The parents of two boys with a life-shortening disease are desperately fighting to have a pioneering drug trial extended after it was axed by the NHS.
Claire Bosanquet, 50, and husband Ian, 56, are campaigning to persuade authorities to approve the drug which made a positive impact on their teenagers during a trial in 2009.
Their sons Jack, 16, and Tom, 13, both have a rare muscle-wasting disease called Duchenne muscular dystrophy (DMD).
The genetic condition, which has no cure, is caused by a lack of the protein needed for muscles to function properly and most sufferers don’t live past early adulthood.
Claire and Ian say they saw huge improvements in the health of their boys, including them having more energy, during a trial Eteplirsen.
The drug is now being considered for approval in the UK and last week Claire and Ian took their fight to Parliament.
They met with representatives from NHS England and the National Institute for Health and Care Excellence (NICE) to try and persuade them to allow the drug to be accessed on the NHS.
But there are concerns over the costs after the American company which developed it said it would charge a staggering £237,000 per patient per year.
Today (Tue), Claire, who lives with Ian and their sons in Keyworth, Notts., said: “How do you tell a little boy that you were part of a drug trial, that it worked a bit, but you can’t have it any more?
“I noticed they both had more energy (after the drug trial).
“Tom used to fall asleep in the afternoon and he didn’t do that when he was on it.
“We came away from it (meeting in Parliament) feeling quite positive, it gave us a bit more hope again.

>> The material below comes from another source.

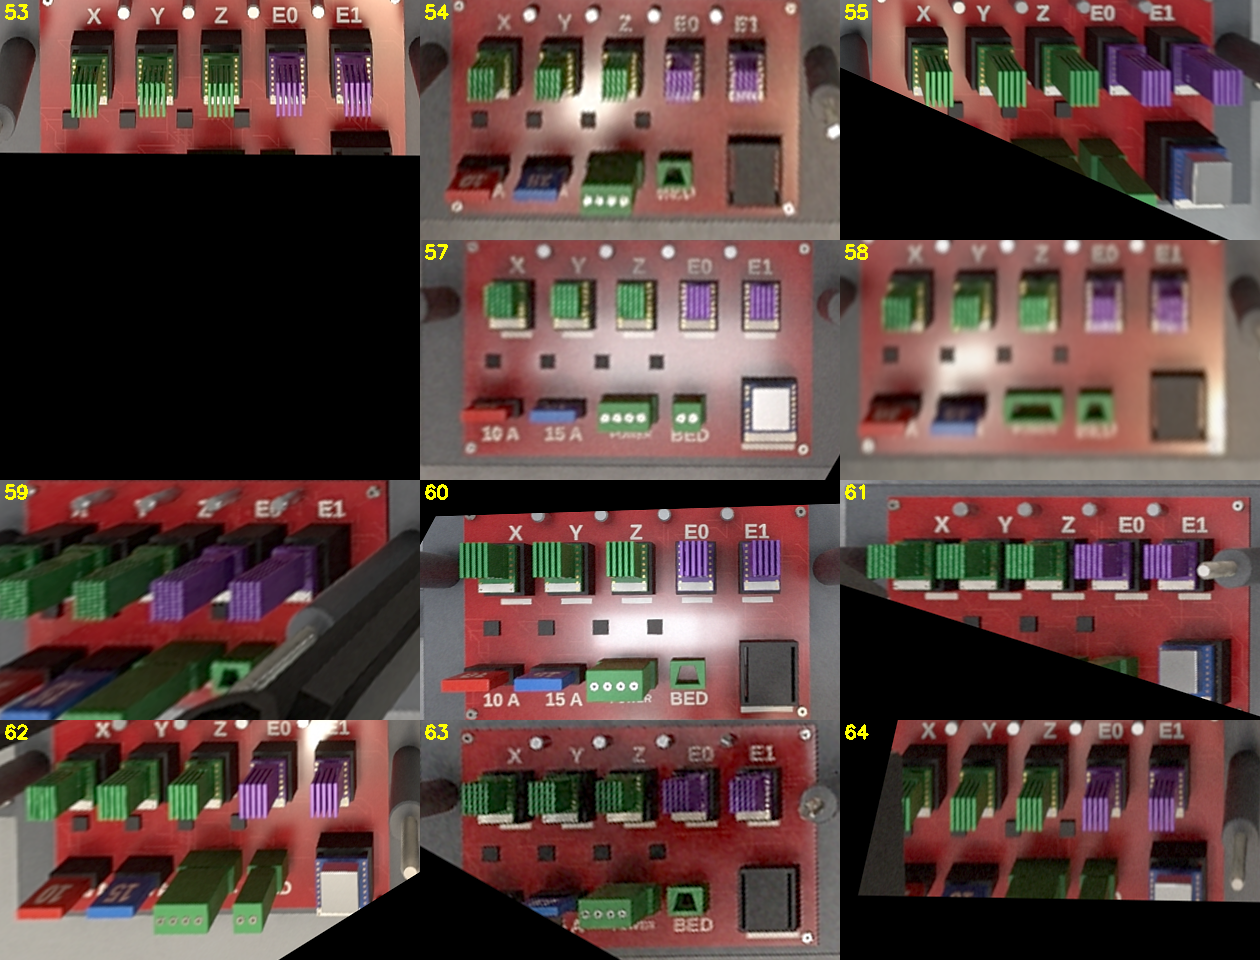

But we’re also mindful that it might not come through.
“We’re quite realistic, it’s not a cure but if it gives the boys some benefit that increases their quality of life then it’s worth going for.
“Jack and Tom can entertain themselves now because they’ve got arm function but as that disappears they’ll become increasingly reliant on technology or somebody else to do things.
“We’re not going to get a cure in Jack and Tom’s lifetime but we’re on the way.
“And if we’ve helped make a difference for all the people coming after us then it’s all well and good.
“People often say to me ‘I don’t know how you do it’ but we haven’t got a choice.
“Either we fight and carry on or we crumble and then we’re no good to anybody.”
Ian added: “There’s always hope but a sense that we’ve been here before.”
The parents also have the backing of the charity Muscular Dystrophy UK and Labour MP for Gedling Vernon Coaker who attended the meeting in Parliament.
He said: “I will do all I can to ensure that the drug is made available to them so they can get whatever benefit they can from a drug that clearly works.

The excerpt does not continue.